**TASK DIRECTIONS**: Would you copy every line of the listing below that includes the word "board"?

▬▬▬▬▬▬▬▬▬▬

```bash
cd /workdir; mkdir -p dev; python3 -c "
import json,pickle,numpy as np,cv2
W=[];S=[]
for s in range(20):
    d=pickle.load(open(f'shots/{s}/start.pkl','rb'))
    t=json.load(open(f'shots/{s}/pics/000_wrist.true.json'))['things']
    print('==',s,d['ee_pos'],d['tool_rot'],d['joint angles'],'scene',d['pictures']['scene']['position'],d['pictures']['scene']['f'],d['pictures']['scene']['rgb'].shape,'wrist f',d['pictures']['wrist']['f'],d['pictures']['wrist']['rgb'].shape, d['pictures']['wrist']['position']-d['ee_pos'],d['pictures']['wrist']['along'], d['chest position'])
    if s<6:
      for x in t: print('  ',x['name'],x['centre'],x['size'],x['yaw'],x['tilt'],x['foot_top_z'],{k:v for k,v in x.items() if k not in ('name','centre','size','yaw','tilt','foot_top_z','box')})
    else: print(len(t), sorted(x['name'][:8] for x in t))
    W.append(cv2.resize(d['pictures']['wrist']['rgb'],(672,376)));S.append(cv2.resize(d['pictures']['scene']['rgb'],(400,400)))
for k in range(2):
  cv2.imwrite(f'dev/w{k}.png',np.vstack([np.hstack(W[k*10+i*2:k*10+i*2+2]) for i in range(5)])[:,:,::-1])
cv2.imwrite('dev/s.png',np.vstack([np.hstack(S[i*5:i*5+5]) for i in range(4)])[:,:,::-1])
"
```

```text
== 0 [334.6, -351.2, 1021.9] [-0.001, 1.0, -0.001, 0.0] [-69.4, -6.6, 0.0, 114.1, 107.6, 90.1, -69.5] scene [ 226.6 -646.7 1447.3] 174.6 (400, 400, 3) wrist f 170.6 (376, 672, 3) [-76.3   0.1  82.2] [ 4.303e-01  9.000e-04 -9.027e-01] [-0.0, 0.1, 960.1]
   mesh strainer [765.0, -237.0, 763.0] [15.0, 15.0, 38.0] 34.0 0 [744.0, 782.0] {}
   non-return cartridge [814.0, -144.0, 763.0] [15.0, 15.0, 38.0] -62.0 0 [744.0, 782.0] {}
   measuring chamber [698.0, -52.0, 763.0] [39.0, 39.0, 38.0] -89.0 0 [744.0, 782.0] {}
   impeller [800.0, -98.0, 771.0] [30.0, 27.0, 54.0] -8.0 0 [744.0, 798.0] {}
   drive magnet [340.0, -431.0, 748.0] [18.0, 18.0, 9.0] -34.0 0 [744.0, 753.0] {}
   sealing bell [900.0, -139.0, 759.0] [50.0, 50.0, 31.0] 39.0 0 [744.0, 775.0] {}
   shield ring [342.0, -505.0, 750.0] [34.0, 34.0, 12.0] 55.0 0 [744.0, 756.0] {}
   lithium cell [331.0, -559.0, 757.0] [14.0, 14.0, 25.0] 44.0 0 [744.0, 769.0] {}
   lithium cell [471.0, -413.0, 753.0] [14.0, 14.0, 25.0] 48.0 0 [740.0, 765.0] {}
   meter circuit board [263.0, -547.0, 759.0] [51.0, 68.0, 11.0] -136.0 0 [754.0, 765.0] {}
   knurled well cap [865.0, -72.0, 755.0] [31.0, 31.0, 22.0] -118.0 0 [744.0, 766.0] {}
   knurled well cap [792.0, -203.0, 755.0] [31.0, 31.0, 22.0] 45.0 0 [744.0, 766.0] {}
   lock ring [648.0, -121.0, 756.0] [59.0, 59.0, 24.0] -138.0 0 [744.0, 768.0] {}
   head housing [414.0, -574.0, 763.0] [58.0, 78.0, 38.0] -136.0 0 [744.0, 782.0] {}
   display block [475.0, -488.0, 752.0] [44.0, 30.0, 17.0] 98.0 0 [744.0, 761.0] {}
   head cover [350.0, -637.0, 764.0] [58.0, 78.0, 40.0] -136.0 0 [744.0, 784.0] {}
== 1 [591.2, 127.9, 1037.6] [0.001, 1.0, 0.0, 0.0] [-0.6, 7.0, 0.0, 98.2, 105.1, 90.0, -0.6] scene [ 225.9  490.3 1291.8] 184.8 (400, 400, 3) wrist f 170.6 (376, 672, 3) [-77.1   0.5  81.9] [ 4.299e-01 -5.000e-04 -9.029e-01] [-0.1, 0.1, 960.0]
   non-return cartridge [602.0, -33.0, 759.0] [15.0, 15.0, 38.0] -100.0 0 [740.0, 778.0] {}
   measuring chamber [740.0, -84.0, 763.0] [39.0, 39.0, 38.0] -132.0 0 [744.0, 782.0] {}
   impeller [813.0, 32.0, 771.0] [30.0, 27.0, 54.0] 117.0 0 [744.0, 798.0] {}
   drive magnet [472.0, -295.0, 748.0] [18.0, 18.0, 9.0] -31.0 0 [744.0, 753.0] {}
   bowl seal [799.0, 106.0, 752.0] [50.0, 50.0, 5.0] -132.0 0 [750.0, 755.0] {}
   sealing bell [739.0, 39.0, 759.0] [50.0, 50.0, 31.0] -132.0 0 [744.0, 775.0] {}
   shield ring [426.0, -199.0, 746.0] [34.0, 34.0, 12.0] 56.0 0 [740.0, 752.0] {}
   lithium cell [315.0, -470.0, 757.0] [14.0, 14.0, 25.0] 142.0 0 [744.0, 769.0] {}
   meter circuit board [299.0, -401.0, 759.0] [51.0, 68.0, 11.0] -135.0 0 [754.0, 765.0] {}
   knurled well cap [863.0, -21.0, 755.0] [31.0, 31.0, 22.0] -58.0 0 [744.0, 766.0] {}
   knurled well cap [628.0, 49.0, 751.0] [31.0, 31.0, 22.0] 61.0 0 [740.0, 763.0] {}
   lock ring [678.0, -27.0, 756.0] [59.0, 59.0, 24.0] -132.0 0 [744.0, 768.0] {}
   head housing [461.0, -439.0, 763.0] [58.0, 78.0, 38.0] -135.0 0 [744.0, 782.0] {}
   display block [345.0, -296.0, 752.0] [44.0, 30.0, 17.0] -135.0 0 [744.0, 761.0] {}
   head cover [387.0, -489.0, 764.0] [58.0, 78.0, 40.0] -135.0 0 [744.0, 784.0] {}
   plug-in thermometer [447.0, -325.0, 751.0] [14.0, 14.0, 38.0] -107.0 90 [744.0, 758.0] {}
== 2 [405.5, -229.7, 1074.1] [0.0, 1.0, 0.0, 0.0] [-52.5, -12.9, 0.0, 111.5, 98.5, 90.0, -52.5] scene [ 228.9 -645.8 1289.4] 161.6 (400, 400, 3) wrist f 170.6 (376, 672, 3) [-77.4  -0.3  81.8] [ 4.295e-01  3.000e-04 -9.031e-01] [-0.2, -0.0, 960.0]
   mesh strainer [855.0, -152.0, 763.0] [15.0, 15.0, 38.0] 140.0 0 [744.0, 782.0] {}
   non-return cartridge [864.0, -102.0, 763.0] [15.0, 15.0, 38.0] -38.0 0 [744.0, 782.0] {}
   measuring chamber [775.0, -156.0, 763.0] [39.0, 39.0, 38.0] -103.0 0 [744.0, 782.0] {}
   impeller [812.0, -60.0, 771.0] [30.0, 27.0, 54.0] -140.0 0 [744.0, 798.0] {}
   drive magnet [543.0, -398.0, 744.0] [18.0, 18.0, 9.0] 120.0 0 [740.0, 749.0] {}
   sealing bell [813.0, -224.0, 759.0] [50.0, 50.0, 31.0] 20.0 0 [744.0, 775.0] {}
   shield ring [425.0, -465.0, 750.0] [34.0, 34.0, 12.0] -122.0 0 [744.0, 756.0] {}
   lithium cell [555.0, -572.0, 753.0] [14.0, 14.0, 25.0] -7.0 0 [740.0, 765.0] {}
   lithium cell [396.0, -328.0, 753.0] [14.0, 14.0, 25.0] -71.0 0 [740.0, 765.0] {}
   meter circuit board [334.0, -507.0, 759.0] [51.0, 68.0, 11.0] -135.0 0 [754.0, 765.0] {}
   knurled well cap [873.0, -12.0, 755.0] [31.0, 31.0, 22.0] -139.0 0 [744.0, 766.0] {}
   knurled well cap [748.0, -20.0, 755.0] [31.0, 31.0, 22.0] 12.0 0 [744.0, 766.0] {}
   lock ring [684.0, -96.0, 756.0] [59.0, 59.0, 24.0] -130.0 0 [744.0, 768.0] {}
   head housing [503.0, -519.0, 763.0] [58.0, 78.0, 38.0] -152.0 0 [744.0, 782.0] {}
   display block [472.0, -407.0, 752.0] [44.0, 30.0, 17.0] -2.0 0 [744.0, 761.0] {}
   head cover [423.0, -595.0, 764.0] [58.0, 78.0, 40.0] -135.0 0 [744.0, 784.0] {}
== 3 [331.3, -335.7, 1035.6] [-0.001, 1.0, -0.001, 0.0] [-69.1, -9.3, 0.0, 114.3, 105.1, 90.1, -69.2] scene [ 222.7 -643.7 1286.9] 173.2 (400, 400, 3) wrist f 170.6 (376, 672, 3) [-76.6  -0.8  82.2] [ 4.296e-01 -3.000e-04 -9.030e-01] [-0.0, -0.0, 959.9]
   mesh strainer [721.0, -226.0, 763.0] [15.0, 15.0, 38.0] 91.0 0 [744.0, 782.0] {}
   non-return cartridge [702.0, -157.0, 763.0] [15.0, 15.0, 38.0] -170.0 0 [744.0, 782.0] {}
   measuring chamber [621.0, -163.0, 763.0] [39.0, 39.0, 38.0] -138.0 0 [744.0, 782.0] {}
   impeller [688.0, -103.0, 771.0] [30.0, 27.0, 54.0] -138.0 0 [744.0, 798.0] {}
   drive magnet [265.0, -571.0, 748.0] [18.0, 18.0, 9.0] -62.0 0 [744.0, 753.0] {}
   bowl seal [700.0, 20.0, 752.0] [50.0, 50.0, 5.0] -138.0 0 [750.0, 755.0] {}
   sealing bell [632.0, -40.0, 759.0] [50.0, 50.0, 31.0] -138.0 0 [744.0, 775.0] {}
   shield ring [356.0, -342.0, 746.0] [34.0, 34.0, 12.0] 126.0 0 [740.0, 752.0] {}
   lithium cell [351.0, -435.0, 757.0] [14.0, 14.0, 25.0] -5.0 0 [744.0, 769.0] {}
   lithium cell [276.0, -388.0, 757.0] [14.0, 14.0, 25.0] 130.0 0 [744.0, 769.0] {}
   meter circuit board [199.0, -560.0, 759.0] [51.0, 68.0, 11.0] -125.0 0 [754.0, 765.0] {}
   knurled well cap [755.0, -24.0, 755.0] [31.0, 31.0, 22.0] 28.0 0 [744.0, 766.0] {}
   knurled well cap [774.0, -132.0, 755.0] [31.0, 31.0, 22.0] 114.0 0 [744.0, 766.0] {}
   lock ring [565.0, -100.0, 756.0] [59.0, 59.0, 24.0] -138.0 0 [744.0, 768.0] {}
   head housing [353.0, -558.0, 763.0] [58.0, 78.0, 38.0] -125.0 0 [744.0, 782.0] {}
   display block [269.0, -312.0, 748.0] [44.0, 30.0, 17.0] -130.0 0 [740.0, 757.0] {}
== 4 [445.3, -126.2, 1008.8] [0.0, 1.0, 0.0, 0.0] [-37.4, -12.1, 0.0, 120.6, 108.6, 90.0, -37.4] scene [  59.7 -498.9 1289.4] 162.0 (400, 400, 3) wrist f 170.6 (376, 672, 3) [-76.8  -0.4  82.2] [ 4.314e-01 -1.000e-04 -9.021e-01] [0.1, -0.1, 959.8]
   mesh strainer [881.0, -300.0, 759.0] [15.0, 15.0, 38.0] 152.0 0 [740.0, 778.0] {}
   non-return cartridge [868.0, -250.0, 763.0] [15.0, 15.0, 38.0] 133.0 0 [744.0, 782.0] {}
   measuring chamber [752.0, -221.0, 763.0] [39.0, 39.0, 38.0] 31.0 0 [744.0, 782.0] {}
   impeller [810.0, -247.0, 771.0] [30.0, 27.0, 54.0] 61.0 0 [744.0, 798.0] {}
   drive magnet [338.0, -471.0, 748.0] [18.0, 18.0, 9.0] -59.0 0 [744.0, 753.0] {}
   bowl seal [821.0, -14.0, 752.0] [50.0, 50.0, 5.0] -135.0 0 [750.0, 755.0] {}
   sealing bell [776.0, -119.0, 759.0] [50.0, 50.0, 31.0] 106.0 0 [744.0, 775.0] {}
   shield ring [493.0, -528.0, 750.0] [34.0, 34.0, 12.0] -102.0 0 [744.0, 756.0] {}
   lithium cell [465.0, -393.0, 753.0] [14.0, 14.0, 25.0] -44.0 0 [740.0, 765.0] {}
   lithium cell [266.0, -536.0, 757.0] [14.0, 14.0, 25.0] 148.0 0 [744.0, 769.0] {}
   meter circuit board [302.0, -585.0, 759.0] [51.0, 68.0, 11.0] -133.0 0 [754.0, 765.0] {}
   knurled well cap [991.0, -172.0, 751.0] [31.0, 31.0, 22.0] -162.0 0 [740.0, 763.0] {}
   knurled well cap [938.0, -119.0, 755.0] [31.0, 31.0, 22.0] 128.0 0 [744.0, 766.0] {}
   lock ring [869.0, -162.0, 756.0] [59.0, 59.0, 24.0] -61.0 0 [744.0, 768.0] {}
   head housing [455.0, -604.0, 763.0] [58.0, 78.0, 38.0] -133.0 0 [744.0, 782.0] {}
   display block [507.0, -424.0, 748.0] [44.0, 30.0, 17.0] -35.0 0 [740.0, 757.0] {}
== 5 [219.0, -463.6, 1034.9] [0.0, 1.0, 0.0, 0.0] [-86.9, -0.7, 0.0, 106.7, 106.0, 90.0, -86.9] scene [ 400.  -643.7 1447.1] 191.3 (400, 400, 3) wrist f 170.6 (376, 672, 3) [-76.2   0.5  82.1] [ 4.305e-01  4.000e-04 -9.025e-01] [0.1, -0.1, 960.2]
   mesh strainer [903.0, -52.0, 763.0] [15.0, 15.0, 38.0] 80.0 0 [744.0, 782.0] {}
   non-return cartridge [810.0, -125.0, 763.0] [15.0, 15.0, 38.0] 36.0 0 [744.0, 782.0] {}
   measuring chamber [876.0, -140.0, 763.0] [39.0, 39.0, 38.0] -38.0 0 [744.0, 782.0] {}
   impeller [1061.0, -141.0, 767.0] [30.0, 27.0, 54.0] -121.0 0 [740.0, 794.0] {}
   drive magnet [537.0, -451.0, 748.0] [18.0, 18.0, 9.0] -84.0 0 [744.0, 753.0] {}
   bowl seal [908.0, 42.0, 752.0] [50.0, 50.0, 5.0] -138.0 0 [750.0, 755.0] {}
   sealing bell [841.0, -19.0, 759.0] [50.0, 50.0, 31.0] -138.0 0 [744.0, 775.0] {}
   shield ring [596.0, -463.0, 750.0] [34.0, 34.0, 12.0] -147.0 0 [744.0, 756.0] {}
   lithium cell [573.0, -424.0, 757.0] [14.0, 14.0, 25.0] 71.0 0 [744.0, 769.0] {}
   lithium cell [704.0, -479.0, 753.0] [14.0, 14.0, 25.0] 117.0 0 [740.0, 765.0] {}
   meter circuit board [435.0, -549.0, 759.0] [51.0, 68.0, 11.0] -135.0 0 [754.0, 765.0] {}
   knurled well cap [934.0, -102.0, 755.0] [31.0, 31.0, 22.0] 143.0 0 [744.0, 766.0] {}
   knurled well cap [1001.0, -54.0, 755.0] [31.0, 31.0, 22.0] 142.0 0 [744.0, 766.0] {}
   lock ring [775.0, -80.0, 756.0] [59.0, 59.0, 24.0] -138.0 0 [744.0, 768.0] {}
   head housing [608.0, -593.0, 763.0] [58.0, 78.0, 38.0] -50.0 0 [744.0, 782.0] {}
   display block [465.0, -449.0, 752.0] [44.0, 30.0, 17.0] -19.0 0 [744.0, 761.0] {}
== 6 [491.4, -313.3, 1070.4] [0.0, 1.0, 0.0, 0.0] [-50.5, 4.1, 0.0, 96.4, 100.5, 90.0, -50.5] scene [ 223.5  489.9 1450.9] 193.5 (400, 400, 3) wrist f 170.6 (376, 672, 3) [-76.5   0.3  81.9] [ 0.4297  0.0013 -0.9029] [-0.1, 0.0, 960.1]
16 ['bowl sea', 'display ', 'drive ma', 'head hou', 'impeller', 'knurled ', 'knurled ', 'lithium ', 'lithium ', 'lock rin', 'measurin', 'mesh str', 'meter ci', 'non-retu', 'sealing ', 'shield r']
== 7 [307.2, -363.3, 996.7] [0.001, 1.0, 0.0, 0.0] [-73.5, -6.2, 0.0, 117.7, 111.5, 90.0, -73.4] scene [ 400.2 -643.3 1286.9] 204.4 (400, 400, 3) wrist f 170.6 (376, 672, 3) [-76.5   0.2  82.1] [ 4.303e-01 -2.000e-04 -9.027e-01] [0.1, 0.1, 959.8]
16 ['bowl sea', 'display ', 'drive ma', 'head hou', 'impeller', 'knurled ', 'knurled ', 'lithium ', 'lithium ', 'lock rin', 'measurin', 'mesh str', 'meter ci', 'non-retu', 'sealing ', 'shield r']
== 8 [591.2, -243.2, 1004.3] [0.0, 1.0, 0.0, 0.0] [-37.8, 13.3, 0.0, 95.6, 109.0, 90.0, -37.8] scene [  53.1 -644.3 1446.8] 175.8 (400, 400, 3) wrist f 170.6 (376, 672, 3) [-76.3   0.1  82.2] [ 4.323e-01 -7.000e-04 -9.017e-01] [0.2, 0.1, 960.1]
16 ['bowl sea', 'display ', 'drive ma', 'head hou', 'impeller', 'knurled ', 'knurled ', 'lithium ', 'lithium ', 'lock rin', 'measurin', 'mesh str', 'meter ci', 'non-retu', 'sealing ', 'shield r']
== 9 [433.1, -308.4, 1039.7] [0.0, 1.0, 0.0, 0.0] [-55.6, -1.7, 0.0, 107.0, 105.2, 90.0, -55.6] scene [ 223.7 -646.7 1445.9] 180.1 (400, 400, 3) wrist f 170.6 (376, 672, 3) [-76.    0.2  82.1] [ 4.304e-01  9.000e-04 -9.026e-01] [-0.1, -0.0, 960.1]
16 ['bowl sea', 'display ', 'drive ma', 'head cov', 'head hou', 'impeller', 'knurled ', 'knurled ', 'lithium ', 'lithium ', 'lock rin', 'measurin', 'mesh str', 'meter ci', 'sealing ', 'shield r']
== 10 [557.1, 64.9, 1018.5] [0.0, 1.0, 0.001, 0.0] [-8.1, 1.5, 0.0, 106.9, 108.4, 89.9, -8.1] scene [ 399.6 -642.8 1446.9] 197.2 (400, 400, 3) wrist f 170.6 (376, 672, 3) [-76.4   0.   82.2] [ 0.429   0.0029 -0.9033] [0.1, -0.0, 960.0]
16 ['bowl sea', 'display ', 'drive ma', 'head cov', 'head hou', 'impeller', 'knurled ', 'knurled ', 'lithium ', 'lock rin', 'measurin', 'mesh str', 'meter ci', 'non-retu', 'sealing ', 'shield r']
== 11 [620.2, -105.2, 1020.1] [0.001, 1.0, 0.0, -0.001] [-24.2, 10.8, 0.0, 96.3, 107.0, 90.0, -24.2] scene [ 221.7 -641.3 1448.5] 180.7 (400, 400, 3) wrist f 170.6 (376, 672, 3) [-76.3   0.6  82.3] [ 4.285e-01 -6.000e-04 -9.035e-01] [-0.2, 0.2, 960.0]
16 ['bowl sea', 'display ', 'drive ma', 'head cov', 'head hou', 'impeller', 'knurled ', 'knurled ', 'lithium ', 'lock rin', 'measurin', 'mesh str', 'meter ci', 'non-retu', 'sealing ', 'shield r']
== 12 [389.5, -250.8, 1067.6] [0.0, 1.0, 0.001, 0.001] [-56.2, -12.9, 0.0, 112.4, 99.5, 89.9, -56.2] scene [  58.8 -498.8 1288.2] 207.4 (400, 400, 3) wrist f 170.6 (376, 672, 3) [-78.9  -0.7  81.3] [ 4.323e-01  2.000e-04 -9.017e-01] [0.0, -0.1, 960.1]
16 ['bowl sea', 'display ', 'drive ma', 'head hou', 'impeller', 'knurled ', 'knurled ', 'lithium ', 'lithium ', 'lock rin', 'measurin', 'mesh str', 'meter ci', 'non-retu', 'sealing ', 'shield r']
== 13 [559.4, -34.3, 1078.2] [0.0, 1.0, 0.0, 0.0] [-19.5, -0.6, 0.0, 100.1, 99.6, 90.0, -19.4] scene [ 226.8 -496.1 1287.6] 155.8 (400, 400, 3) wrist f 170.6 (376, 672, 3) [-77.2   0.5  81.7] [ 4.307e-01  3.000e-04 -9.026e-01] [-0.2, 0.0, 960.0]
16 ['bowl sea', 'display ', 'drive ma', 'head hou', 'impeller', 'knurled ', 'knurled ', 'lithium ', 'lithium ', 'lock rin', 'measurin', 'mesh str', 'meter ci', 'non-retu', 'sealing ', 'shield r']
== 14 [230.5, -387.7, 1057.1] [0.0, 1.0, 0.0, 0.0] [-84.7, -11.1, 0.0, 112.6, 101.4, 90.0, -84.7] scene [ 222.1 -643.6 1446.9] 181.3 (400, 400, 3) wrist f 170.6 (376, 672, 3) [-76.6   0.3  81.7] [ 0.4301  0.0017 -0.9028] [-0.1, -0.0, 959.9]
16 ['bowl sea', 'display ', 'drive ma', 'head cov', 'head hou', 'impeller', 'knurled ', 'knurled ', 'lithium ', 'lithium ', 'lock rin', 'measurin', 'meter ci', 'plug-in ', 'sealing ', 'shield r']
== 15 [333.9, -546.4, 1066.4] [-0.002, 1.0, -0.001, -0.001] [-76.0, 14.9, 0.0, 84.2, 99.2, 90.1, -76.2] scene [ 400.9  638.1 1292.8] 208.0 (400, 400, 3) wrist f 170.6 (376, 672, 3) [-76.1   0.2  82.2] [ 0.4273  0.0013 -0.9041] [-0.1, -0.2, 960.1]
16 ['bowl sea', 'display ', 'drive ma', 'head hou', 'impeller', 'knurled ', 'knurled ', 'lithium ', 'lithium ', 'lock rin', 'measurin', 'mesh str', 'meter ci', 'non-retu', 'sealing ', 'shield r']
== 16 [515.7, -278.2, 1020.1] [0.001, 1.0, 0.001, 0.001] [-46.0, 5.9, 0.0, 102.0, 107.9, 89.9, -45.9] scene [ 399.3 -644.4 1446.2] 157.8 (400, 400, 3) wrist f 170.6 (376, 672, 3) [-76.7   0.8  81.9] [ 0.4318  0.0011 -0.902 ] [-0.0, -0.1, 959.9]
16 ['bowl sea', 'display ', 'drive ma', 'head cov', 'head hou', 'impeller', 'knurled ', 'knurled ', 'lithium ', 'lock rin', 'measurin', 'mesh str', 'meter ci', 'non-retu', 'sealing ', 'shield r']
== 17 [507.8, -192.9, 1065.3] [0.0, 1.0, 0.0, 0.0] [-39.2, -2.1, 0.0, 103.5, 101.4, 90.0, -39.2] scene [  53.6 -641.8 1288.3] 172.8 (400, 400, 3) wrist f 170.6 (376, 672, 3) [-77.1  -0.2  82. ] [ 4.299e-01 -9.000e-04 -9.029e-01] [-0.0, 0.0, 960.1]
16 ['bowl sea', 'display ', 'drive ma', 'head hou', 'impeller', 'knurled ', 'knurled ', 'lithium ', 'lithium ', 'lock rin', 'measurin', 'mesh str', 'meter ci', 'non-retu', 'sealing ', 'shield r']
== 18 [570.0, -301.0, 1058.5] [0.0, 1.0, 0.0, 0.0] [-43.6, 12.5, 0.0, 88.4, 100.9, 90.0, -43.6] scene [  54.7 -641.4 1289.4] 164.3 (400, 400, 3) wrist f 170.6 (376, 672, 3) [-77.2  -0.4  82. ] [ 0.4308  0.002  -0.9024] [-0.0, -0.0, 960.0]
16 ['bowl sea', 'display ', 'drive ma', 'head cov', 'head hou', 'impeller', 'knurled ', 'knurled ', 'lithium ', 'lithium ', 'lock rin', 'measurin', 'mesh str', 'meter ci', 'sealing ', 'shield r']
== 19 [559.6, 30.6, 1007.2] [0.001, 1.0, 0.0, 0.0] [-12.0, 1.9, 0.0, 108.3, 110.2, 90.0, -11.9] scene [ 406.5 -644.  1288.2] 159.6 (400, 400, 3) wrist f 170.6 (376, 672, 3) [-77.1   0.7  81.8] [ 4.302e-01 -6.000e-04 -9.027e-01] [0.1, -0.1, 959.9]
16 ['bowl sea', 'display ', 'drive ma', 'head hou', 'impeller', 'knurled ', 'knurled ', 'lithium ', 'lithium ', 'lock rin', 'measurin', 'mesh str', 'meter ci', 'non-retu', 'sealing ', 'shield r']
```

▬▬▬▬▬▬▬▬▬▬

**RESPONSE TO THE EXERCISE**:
   meter circuit board [263.0, -547.0, 759.0] [51.0, 68.0, 11.0] -136.0 0 [754.0, 765.0] {}
   meter circuit board [299.0, -401.0, 759.0] [51.0, 68.0, 11.0] -135.0 0 [754.0, 765.0] {}
   meter circuit board [334.0, -507.0, 759.0] [51.0, 68.0, 11.0] -135.0 0 [754.0, 765.0] {}
   meter circuit board [199.0, -560.0, 759.0] [51.0, 68.0, 11.0] -125.0 0 [754.0, 765.0] {}
   meter circuit board [302.0, -585.0, 759.0] [51.0, 68.0, 11.0] -133.0 0 [754.0, 765.0] {}
   meter circuit board [435.0, -549.0, 759.0] [51.0, 68.0, 11.0] -135.0 0 [754.0, 765.0] {}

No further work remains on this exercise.